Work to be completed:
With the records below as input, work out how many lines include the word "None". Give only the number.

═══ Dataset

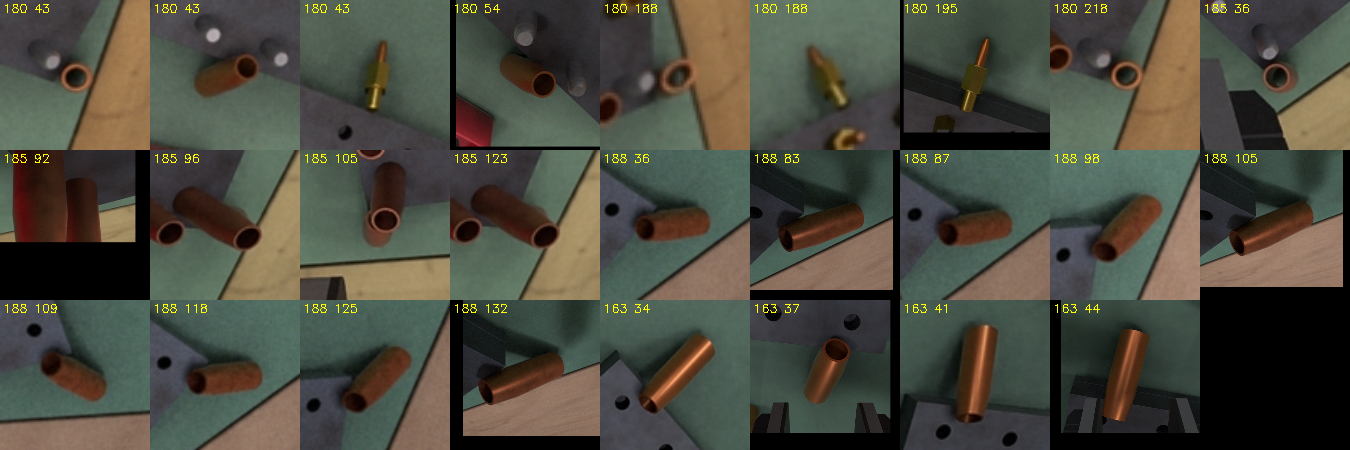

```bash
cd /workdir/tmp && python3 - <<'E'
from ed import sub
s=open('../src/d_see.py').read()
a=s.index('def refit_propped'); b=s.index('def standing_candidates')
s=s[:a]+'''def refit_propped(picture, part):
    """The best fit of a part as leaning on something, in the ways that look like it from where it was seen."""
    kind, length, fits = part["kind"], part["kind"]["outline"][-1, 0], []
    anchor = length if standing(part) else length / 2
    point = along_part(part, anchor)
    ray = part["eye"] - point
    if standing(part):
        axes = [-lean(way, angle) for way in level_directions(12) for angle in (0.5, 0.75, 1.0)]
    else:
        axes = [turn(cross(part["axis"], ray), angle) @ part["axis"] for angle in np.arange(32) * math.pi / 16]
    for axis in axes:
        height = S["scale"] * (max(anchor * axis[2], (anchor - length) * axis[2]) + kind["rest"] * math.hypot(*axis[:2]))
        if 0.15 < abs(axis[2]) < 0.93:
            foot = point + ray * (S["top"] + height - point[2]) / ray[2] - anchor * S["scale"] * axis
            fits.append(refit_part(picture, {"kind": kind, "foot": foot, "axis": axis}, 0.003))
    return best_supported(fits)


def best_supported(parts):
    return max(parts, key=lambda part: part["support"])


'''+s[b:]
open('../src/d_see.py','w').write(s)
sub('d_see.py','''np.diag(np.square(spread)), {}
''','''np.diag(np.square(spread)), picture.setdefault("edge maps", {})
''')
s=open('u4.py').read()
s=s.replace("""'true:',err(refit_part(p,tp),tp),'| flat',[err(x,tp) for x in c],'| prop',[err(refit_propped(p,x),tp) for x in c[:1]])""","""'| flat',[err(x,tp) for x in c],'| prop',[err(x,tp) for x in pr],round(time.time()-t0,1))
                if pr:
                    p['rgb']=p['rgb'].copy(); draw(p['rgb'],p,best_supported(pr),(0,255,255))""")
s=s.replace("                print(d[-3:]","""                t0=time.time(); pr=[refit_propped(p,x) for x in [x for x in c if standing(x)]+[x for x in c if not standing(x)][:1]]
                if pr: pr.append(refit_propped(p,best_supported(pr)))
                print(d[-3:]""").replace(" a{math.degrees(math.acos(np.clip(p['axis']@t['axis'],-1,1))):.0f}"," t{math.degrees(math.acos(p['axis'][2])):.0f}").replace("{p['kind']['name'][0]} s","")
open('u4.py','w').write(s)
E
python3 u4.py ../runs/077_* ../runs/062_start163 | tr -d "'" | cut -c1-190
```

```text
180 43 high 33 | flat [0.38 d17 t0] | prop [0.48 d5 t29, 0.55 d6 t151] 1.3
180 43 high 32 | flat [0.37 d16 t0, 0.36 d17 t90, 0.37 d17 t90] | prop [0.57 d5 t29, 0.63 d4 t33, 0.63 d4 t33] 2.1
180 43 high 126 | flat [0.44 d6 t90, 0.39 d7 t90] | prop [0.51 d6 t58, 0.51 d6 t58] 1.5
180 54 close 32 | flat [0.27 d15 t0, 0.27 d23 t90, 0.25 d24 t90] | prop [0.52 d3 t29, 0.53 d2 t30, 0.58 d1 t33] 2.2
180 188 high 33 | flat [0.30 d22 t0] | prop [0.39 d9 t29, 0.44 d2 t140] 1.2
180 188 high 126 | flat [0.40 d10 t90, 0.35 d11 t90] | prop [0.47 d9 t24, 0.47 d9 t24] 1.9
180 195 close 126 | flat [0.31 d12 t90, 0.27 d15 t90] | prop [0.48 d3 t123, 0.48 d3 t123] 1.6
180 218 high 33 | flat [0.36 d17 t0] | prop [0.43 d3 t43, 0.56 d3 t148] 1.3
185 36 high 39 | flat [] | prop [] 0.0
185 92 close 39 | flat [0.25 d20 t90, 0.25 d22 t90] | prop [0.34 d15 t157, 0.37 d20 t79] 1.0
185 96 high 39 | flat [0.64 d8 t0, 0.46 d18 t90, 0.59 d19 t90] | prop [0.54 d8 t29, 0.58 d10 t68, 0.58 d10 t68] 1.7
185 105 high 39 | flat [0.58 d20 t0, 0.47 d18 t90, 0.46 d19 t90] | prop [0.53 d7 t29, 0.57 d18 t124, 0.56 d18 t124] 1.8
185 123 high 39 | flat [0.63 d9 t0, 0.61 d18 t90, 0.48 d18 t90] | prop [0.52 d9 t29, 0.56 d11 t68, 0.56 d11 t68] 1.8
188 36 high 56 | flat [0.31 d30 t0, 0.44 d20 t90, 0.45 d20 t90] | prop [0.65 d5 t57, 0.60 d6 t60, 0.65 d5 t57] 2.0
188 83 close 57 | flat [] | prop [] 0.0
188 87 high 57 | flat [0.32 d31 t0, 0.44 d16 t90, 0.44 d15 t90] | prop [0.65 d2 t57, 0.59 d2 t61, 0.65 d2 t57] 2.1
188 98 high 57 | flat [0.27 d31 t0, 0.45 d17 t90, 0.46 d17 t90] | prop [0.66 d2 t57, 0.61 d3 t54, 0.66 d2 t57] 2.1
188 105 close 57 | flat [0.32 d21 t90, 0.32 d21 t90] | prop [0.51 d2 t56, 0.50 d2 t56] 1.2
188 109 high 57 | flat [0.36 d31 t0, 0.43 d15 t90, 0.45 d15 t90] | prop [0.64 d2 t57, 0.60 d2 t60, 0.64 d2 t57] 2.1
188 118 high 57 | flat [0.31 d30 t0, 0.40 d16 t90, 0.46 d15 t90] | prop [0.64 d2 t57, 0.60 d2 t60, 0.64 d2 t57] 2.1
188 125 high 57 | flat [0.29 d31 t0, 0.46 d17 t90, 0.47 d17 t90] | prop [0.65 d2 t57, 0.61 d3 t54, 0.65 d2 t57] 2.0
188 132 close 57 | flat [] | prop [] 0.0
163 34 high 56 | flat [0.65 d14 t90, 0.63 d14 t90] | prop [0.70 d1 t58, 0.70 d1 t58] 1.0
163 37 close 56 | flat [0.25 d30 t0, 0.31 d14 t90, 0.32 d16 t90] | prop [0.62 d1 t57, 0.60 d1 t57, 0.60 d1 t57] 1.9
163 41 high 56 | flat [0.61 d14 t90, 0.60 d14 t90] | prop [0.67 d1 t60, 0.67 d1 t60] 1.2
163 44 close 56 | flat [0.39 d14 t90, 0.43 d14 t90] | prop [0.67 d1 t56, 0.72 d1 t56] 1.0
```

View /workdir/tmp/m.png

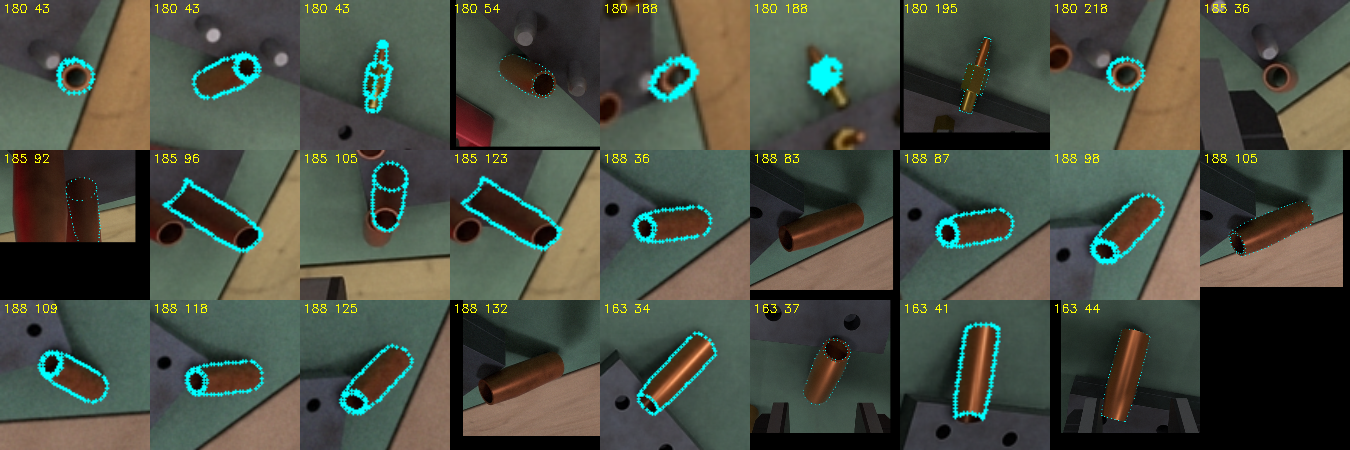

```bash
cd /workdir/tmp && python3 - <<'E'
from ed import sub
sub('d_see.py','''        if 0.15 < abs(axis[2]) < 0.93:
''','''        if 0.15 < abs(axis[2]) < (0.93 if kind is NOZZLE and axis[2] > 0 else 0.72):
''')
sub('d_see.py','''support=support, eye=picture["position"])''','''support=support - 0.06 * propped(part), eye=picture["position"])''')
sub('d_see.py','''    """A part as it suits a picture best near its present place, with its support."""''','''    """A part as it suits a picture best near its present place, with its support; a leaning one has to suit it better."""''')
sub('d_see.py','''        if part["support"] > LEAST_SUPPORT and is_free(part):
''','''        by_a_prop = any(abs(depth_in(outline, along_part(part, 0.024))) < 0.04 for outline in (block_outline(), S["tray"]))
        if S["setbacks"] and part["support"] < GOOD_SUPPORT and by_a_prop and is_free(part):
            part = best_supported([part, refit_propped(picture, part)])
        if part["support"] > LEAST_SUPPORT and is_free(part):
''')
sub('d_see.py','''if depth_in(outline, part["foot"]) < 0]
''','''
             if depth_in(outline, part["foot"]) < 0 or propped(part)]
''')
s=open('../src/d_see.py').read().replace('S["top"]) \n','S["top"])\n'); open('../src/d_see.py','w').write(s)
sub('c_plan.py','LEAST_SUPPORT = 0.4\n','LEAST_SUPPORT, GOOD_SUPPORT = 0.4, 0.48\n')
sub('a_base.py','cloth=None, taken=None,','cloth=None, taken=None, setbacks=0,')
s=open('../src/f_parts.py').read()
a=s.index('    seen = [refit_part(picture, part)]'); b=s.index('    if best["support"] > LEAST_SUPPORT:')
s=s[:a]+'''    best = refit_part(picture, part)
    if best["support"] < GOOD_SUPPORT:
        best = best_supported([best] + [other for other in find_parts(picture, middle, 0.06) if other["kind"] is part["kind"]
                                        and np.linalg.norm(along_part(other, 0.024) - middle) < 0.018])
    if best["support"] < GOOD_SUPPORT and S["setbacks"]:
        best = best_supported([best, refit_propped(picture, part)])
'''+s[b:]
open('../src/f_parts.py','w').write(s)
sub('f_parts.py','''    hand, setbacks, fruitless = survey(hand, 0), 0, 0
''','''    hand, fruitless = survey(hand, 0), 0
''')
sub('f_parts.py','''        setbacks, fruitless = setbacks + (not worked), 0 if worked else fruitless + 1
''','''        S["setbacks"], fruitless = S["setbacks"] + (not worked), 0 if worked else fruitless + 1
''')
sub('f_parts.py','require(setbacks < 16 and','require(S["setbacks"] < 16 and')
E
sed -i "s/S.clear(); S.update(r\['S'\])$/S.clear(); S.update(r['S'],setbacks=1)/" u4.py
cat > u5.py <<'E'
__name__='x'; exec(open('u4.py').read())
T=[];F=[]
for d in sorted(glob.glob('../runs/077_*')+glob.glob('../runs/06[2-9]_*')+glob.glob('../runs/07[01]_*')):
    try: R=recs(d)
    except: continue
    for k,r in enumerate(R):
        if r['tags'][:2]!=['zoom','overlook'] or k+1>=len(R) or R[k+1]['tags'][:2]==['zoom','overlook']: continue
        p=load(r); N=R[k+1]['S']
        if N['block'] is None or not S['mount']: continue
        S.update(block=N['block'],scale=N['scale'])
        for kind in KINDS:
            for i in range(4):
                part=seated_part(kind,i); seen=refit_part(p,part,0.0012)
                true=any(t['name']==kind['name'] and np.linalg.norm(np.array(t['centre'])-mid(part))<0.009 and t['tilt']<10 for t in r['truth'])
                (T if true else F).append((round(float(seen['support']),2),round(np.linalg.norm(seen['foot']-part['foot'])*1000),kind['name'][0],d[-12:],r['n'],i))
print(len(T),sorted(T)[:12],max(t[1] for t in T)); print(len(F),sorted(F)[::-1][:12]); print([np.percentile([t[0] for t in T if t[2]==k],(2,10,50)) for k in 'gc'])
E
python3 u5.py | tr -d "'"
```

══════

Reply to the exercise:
2